Published in Nature Communications this research, led by Professor Bart van Wees, University of Groningen, The Netherlands, reports a graphene-based device in which electron spins can be injected and detected at room temperature with high efficiency. The key here is the interplay between the graphene and the boron nitride in the way that they conduct electron spins.

Spin can be thought of as the rotation of an electron around its own axis. It is a form of intrinsic angular momentum and can be detected as a magnetic field with one of two orientations: up and down. Electron spin is difficult to handle and often loses direction over time. To use electron spin in a device, spin polarisation is important – this is the ability to control the fraction of electrons with a spin up or down. ‘Spin polarization can be achieved by sending the electrons through a ferromagnetic material’, van Wees explains.

Professor van Wees and his team showed that they could greatly improve the efficiency of the injection and detection of spin electrons into graphene by using the insulator boron nitride in between the graphene layer and the ferromagnetic spin injector/detector electrodes.

‘Graphene is a very good material for spin transport, but it does not allow one to manipulate the spins’, says van Wees ‘To inject spins into the graphene, one has to make them pass from a ferromagnet through a boron nitride insulator by quantum tunnelling. We found that using a two-atom layer of boron nitride resulted in a very strong spin polarization of up to 70 percent, ten times what we usually get.’ 

In the devices produced the polarisation increased with voltage, challenging the current thinking that it is only the ferromagnetic that polarises spin. Instead it would seem that it is the quantum tunnelling that polarises the spin in his devices. The researchers also found a similar tenfold increase in spin detection in the same device. ‘So overall, the signal increased by a factor of 100.’ said van Wees.

This creates many possibilities. ‘We can now inject spins into graphene and measure them easily after they travel some distance. One application would be as a detector for magnetic fields, which will affect the spin signal.’ Another possibility would be to build a spin logic gate or a spin transistor. As the experiments with the new device were conducted at room temperature such applications are quite close. ‘However’, van Wees warns, ‘we used graphene which we obtained by exfoliation, using Scotch tape to peel monolayers off a piece of graphite. This is not suitable for large scale production.’ Techniques to make high quality graphene on an industrial scale are a focus within the Graphene Flagship with the Work Package Production dedicated to this task.

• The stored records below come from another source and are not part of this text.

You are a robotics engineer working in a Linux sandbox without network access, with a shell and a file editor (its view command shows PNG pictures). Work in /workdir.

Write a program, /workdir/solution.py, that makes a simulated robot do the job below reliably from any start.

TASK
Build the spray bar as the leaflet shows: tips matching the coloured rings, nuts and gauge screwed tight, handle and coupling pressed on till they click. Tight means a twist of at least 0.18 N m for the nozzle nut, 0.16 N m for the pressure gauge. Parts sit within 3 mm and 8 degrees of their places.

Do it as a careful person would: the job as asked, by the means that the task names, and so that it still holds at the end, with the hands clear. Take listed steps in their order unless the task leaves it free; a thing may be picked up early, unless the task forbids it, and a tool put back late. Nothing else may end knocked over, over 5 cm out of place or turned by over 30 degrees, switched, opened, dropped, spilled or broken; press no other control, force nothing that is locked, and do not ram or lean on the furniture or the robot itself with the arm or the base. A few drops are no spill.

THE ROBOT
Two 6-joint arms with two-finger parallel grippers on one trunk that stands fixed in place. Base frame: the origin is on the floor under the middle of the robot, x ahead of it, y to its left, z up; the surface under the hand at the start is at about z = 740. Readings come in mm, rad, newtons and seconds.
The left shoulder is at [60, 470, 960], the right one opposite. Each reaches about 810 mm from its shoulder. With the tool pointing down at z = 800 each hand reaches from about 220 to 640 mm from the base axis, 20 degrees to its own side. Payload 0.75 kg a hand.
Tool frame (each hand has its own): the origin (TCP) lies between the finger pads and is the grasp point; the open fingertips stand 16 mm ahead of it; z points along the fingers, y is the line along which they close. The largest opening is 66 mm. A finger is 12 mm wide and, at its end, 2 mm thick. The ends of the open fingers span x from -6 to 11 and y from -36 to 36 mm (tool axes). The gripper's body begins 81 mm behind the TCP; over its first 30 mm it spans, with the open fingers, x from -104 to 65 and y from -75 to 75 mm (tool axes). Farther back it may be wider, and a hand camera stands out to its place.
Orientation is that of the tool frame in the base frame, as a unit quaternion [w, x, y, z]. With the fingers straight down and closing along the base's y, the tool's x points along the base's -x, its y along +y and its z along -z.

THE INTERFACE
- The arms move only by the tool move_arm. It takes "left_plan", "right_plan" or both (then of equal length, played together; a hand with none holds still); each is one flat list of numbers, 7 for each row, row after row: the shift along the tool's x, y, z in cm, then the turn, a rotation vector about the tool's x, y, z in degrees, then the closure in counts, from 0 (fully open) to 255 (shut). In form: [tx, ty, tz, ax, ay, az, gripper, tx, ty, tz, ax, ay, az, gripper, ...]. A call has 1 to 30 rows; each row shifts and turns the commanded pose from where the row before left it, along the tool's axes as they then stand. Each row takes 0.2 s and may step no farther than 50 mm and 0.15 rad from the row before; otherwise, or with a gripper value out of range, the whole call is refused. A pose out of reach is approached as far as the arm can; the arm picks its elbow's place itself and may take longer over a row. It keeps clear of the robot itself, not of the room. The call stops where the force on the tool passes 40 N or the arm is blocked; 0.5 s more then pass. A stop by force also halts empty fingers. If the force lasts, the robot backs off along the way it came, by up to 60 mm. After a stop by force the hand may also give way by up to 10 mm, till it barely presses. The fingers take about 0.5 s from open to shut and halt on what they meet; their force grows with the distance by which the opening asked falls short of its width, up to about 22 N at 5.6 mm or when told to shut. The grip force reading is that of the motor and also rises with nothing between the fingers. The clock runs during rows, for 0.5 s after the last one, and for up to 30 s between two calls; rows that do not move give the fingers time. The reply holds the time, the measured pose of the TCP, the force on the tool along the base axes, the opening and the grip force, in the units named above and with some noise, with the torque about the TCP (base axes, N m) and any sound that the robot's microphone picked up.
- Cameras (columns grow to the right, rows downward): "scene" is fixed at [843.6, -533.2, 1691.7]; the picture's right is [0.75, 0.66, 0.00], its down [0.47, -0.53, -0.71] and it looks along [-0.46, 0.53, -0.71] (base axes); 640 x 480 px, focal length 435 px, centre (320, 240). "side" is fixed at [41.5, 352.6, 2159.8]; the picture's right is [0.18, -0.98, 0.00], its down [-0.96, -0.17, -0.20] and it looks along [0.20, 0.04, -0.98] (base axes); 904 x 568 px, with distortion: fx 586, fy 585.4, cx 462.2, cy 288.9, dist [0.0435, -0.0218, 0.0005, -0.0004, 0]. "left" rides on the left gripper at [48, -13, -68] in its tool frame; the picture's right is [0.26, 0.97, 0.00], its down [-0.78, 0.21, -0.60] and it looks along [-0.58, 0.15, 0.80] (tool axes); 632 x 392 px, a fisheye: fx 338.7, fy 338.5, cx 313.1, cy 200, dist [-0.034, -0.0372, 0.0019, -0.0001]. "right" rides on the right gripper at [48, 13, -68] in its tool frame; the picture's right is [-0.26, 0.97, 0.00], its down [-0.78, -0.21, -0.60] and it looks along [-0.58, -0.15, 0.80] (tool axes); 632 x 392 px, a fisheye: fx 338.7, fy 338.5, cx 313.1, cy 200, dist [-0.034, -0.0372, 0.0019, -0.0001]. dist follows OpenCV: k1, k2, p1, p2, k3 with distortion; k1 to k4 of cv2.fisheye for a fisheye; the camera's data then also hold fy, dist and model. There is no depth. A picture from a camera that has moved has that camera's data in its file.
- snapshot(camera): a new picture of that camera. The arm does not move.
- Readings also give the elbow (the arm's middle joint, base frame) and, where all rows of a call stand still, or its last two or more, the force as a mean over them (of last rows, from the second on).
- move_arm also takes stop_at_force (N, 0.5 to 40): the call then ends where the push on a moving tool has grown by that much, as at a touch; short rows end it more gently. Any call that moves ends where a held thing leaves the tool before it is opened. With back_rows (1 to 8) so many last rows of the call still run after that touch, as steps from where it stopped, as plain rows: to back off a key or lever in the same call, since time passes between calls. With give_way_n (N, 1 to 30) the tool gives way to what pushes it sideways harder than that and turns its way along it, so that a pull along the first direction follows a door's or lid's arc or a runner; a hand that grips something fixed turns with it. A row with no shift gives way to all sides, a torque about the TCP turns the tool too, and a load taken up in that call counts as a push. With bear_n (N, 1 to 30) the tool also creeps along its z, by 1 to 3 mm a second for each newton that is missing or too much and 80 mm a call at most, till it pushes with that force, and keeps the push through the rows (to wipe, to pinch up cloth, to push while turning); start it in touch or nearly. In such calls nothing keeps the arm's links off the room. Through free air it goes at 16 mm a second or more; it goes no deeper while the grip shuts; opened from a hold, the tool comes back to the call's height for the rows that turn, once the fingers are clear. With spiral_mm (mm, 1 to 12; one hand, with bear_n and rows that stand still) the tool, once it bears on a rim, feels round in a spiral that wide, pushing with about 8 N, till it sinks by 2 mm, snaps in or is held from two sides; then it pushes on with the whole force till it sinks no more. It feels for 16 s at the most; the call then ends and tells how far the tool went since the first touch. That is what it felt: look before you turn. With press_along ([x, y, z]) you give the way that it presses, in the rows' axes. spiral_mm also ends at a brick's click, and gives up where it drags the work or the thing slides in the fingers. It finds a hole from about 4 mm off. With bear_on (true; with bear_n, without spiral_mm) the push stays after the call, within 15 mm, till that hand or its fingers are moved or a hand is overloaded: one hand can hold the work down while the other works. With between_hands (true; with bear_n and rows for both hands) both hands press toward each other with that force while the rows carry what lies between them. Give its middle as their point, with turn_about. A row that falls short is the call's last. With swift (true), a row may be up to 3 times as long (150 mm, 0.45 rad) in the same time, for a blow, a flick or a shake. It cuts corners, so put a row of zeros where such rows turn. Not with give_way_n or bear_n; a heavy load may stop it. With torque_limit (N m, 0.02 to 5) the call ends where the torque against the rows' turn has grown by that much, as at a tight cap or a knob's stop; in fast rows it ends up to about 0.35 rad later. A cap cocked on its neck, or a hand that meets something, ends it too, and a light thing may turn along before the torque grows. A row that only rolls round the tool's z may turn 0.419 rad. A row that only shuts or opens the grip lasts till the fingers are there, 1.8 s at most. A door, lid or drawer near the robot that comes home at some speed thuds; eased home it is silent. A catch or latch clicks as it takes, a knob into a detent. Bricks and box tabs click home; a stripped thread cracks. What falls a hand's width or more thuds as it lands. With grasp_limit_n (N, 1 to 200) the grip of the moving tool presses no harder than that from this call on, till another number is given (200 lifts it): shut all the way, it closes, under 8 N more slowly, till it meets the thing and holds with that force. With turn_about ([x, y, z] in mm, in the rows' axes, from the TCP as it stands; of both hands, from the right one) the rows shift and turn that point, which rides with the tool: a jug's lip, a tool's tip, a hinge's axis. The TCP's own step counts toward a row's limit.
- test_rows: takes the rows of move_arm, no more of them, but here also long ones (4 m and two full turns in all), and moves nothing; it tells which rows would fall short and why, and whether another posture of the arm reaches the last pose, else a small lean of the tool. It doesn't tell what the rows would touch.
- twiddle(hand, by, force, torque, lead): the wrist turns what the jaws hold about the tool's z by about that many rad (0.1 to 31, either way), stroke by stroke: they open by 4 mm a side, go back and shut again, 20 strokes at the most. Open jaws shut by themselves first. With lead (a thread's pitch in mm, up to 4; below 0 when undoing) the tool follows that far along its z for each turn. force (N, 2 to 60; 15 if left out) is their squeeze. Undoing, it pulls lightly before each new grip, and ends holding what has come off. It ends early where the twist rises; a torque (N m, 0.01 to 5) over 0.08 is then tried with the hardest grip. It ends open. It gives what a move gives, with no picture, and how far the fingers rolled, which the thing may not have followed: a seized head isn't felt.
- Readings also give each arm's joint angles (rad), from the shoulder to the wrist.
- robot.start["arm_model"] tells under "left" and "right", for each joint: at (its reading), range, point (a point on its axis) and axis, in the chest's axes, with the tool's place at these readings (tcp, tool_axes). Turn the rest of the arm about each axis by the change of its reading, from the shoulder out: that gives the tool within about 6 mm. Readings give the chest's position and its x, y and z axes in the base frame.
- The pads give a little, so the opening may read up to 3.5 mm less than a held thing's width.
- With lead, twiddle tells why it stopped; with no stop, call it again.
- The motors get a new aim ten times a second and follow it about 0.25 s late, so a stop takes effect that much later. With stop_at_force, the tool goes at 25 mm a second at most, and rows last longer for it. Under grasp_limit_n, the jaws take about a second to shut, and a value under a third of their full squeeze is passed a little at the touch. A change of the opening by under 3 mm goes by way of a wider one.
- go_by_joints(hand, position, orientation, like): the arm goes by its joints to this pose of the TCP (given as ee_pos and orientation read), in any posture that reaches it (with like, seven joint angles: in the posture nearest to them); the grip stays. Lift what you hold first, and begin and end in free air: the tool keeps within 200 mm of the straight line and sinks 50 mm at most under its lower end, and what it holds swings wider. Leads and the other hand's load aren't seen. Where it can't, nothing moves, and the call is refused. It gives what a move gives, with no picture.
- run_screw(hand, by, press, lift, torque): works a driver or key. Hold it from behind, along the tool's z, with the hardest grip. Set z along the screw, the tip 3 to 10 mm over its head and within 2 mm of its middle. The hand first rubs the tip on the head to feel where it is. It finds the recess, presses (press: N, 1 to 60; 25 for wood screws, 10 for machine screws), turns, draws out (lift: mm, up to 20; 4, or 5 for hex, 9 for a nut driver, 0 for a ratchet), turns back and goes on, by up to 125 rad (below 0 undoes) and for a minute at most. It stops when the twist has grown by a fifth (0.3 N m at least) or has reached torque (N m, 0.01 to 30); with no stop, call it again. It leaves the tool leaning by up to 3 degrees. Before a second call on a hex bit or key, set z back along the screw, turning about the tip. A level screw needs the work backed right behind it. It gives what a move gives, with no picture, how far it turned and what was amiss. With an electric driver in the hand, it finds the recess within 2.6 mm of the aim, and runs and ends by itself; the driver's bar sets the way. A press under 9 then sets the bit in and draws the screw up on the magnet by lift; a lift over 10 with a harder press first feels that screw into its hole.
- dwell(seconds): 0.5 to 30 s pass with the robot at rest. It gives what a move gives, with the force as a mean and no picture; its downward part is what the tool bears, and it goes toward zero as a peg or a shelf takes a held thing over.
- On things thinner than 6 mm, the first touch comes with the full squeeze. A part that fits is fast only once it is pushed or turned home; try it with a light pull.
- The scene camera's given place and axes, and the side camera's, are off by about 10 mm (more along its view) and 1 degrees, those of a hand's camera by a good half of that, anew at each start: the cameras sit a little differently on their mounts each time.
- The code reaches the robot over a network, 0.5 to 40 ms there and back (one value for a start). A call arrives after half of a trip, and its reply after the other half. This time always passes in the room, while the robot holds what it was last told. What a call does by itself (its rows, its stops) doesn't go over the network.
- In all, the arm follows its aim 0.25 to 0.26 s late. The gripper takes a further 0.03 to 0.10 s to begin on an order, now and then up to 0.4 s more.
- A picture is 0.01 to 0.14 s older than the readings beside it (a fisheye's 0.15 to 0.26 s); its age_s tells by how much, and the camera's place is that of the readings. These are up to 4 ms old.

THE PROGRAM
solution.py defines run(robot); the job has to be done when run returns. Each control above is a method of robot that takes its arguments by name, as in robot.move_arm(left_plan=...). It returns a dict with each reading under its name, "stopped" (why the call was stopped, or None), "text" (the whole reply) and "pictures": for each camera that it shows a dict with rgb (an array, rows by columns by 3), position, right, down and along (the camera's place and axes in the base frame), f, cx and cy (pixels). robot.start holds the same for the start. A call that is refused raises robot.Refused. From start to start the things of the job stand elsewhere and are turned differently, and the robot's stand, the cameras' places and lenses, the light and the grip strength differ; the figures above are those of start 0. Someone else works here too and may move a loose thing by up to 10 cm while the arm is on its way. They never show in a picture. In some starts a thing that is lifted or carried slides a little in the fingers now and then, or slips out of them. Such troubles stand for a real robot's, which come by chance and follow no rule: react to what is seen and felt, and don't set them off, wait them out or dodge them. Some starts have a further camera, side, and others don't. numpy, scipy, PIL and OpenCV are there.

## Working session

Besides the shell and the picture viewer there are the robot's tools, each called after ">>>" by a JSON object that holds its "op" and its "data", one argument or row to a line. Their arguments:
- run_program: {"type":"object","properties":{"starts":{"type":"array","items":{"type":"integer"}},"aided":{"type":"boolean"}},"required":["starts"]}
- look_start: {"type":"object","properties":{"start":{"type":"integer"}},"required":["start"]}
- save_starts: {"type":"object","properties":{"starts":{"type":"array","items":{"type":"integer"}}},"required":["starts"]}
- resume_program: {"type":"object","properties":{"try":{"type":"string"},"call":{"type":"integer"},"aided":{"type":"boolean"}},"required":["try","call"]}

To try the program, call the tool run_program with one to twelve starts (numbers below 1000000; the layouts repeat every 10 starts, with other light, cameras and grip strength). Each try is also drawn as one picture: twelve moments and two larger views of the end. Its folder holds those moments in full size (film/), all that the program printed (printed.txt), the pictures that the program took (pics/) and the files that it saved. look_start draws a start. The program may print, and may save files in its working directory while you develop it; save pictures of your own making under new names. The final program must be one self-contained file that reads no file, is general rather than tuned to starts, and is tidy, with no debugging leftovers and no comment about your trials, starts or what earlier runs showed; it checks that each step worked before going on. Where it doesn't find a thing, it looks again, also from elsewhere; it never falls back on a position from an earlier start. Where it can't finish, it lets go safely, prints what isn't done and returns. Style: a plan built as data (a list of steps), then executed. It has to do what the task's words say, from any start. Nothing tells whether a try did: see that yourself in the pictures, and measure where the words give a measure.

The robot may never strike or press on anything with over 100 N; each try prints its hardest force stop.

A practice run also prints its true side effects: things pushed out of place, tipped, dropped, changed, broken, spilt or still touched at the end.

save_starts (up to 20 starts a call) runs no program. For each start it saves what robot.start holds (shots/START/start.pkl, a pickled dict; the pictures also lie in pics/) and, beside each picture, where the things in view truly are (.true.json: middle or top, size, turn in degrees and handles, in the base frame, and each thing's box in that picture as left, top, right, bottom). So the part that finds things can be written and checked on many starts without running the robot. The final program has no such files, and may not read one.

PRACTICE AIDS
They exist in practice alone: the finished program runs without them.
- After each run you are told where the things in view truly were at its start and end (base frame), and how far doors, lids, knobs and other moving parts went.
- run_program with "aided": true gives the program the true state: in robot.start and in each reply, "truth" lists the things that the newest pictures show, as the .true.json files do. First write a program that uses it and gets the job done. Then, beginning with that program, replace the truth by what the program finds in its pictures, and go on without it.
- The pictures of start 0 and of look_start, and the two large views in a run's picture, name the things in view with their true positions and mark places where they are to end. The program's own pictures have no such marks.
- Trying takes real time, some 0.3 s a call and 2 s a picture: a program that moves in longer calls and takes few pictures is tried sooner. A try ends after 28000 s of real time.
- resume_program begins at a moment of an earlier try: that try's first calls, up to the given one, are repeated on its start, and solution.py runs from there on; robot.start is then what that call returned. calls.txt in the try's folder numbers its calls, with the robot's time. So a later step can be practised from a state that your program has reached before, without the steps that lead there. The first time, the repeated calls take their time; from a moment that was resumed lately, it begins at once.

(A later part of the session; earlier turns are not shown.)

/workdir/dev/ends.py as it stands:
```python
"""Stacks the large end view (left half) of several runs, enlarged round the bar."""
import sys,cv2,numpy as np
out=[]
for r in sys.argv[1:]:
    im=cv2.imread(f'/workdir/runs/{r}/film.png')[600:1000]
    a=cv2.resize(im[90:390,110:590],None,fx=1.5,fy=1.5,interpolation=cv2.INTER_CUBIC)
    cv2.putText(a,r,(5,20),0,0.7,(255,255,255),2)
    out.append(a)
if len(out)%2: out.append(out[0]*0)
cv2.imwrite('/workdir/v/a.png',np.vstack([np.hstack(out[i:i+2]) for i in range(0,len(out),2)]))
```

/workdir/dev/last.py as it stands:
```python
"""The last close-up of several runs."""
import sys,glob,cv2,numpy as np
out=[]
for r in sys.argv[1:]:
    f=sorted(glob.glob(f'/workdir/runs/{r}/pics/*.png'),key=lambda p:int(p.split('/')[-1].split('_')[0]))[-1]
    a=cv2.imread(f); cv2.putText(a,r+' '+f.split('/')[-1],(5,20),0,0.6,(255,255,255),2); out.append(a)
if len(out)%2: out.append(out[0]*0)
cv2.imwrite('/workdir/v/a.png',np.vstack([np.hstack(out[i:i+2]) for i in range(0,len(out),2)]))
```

Speaking about this research is Professor Vladimir Falko, Leader of Enabling Science and Materials Division of the Graphene Flagship: ‘Encapsulation of graphene in boron nitride and the use of heterostructures of these two materials for new devices, including tunnelling transistors, is a promising trend in graphene research that has previously delivered many interesting results. The reported observation takes graphene spintronics to the qualitatively new level.’

Spintronics is one of the work packages in the Graphene Flagship where Professor van Wees is the leader. It focuses on investigating room temperature graphene spintronic devices, joining together theoretical and experimental research and is seen as a long term investment for the Graphene Flagship. With so much progress being made on the individual elements that are needed to produce fully functional spintronic devices by the Graphene Flagship’s spintronics researchers, the next step is joining these together. The recently published work of Graphene Flagship Partner Professor Saroj Dash of Chalmers University, Sweden, showed the ability to control the amount of spin with a gate voltage – all at room temperature. Facilitating the collaboration on projects such as these is a central aim of the Graphene Flagship.

Professor Andrea Ferrari, Chair of the Management Panel and Science and Technology Officer of the Graphene Flagship added: ‘Spintronics has been one of the fundamental work packages since the start of the Flagship. It was always seen as a long term investment. It is exciting to see that so much progress has been made towards devices". 

Professor Stephan Roche, Spintronics Work Package Deputy Leader commented further: ‘This experimental breakthrough evidences that the Spintronics work package is acting as a pathfinder to bring all the potential of graphene and related materials to future practical applications in spintronics. It is however also clear that more efforts and investment are crucially needed to accelerate large scale integration of such type of realizations into the European fab environment for acquiring industrial leadership beyond the recognised European scientific excellence in this field.’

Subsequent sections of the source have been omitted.